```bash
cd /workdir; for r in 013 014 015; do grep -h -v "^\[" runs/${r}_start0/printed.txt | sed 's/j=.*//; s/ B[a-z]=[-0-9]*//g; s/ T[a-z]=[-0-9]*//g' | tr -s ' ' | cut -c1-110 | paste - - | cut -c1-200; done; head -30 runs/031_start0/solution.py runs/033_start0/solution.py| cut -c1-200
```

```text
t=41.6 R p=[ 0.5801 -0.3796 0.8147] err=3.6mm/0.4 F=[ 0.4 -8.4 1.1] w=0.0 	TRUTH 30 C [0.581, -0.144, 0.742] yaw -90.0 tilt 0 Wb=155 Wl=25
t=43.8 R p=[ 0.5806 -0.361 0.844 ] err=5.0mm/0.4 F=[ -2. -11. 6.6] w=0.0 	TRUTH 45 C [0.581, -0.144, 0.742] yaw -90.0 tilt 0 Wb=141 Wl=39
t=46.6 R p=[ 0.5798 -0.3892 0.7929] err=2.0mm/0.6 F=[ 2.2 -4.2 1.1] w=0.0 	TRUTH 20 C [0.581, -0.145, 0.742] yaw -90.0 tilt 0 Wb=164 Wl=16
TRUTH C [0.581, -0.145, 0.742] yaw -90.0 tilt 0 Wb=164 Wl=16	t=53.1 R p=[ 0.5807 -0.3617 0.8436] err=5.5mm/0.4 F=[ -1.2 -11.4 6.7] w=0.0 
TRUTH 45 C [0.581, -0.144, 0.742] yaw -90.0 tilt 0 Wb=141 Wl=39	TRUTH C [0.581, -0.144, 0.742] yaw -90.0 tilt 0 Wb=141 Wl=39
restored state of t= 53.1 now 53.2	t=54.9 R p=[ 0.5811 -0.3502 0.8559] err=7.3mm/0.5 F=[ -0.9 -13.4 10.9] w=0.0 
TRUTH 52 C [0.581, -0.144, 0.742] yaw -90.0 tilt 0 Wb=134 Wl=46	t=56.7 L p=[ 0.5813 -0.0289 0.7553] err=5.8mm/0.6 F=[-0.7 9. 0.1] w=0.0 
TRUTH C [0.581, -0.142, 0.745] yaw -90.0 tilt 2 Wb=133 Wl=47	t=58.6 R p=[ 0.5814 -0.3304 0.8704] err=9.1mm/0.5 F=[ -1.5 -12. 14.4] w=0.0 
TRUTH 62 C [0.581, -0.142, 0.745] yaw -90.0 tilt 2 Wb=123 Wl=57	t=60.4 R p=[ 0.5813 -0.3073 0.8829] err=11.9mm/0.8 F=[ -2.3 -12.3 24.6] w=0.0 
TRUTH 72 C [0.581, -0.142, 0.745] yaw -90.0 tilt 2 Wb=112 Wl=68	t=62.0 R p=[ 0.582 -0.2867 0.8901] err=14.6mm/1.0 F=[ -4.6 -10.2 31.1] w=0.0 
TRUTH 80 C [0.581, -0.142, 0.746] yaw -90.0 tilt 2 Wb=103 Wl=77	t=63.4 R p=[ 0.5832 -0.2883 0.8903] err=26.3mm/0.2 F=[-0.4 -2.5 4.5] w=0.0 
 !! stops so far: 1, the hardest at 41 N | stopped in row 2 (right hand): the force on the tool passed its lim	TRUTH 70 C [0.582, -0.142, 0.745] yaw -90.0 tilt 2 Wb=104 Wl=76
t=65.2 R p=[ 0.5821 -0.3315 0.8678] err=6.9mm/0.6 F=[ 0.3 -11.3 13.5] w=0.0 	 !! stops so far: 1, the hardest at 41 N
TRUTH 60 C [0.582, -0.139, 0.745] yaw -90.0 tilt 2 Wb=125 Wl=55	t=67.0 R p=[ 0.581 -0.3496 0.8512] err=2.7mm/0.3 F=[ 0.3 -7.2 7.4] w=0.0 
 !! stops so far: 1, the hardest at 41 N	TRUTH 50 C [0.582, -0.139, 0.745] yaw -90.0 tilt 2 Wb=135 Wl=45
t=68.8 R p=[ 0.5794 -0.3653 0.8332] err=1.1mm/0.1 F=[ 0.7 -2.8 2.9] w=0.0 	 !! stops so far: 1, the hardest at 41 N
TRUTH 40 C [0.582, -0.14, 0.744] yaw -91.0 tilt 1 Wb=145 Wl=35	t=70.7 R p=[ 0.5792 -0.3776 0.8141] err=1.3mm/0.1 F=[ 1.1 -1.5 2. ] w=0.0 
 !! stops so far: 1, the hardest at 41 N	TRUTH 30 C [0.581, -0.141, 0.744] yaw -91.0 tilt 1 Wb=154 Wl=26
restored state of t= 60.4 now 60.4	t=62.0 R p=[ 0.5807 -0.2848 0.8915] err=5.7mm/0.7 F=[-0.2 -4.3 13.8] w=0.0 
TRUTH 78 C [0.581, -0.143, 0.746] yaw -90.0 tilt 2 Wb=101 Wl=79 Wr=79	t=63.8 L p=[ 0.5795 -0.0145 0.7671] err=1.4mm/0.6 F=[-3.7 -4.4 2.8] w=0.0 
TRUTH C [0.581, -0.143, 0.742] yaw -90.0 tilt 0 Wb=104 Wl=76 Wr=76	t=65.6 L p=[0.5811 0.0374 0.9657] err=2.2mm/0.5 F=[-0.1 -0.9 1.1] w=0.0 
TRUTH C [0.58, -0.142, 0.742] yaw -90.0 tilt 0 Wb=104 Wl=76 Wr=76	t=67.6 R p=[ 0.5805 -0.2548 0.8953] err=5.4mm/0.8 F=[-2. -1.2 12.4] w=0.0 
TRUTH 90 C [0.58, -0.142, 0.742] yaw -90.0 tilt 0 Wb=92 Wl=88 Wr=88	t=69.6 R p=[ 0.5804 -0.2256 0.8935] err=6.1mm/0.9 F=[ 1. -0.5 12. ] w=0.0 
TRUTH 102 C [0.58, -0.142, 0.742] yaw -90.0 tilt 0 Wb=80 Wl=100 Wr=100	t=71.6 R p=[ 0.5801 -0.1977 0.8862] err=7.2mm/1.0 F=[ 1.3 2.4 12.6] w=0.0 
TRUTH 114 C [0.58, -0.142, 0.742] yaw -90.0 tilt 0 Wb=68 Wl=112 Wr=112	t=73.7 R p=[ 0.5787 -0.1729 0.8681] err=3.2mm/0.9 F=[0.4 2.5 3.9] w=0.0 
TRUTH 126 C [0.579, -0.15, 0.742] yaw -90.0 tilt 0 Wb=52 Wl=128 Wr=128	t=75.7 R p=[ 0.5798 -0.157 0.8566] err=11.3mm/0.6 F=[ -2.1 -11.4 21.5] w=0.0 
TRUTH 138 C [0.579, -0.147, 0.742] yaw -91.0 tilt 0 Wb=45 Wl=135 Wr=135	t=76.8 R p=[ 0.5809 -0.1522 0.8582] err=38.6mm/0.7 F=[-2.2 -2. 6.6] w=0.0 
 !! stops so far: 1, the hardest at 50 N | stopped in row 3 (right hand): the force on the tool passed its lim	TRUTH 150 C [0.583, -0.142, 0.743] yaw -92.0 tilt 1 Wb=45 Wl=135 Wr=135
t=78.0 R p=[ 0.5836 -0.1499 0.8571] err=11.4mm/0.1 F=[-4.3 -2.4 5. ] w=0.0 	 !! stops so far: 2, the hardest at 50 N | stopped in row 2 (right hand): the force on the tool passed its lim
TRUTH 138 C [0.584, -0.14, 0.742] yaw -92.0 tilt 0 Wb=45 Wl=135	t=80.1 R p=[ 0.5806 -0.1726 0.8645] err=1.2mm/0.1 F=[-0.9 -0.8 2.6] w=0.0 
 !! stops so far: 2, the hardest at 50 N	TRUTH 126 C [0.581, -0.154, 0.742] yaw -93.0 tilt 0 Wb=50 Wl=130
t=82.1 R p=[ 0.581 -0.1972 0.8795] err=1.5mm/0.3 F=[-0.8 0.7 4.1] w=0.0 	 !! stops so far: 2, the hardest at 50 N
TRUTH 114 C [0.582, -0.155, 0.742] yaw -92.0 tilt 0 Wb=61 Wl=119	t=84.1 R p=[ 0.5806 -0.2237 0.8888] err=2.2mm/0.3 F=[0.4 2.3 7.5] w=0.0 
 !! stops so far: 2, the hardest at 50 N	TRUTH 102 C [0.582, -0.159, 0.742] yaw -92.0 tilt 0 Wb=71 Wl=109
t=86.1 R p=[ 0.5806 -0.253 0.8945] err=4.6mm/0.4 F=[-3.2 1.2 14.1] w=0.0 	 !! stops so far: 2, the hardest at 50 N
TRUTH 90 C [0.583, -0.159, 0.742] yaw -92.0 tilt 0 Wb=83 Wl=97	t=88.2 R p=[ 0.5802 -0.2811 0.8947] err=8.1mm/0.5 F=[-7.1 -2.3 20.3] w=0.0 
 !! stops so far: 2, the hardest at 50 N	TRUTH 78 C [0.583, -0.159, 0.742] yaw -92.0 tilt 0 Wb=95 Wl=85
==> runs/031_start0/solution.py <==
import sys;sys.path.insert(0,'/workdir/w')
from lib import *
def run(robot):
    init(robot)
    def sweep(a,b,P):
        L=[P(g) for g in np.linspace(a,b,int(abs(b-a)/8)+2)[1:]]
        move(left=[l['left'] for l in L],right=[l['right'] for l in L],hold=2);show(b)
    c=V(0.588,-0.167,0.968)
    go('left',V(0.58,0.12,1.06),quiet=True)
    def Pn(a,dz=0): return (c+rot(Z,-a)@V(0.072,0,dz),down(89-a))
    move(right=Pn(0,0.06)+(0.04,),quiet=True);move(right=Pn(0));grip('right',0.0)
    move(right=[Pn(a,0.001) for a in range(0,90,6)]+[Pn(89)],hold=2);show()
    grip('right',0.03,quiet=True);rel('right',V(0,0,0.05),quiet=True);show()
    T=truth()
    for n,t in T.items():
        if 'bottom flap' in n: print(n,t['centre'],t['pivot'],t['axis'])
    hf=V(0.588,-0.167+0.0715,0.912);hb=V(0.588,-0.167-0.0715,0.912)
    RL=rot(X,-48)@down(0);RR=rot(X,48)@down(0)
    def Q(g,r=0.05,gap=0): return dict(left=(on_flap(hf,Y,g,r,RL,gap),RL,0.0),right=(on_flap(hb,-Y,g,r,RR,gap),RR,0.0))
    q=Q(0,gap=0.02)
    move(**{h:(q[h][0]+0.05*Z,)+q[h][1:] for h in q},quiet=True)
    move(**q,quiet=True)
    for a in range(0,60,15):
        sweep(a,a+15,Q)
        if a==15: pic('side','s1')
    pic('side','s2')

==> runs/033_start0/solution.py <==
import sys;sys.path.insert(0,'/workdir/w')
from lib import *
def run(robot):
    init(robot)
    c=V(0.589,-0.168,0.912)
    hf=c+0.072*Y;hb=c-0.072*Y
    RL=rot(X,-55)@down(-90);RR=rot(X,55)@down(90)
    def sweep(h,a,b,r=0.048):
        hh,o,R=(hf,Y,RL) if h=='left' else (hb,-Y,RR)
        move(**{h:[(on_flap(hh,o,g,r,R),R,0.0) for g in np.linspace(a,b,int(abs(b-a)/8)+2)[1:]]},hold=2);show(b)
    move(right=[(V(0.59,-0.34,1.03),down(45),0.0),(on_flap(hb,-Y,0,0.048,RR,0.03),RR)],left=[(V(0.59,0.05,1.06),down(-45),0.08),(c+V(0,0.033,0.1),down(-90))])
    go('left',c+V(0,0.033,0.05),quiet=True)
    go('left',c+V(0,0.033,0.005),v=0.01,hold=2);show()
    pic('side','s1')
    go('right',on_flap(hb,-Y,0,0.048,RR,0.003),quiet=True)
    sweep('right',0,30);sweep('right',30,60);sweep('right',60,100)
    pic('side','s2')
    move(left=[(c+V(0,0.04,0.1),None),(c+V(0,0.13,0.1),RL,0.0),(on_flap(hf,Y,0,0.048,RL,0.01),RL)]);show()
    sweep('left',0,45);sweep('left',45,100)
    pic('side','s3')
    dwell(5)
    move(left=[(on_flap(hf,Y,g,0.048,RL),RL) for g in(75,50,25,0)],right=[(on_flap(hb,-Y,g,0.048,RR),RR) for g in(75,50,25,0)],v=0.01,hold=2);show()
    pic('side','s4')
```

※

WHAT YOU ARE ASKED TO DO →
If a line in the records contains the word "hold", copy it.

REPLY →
        move(left=[l['left'] for l in L],right=[l['right'] for l in L],hold=2);show(b)
    move(right=[Pn(a,0.001) for a in range(0,90,6)]+[Pn(89)],hold=2);show()
        move(**{h:[(on_flap(hh,o,g,r,R),R,0.0) for g in np.linspace(a,b,int(abs(b-a)/8)+2)[1:]]},hold=2);show(b)
    go('left',c+V(0,0.033,0.005),v=0.01,hold=2);show()
    move(left=[(on_flap(hf,Y,g,0.048,RL),RL) for g in(75,50,25,0)],right=[(on_flap(hb,-Y,g,0.048,RR),RR) for g in(75,50,25,0)],v=0.01,hold=2);show()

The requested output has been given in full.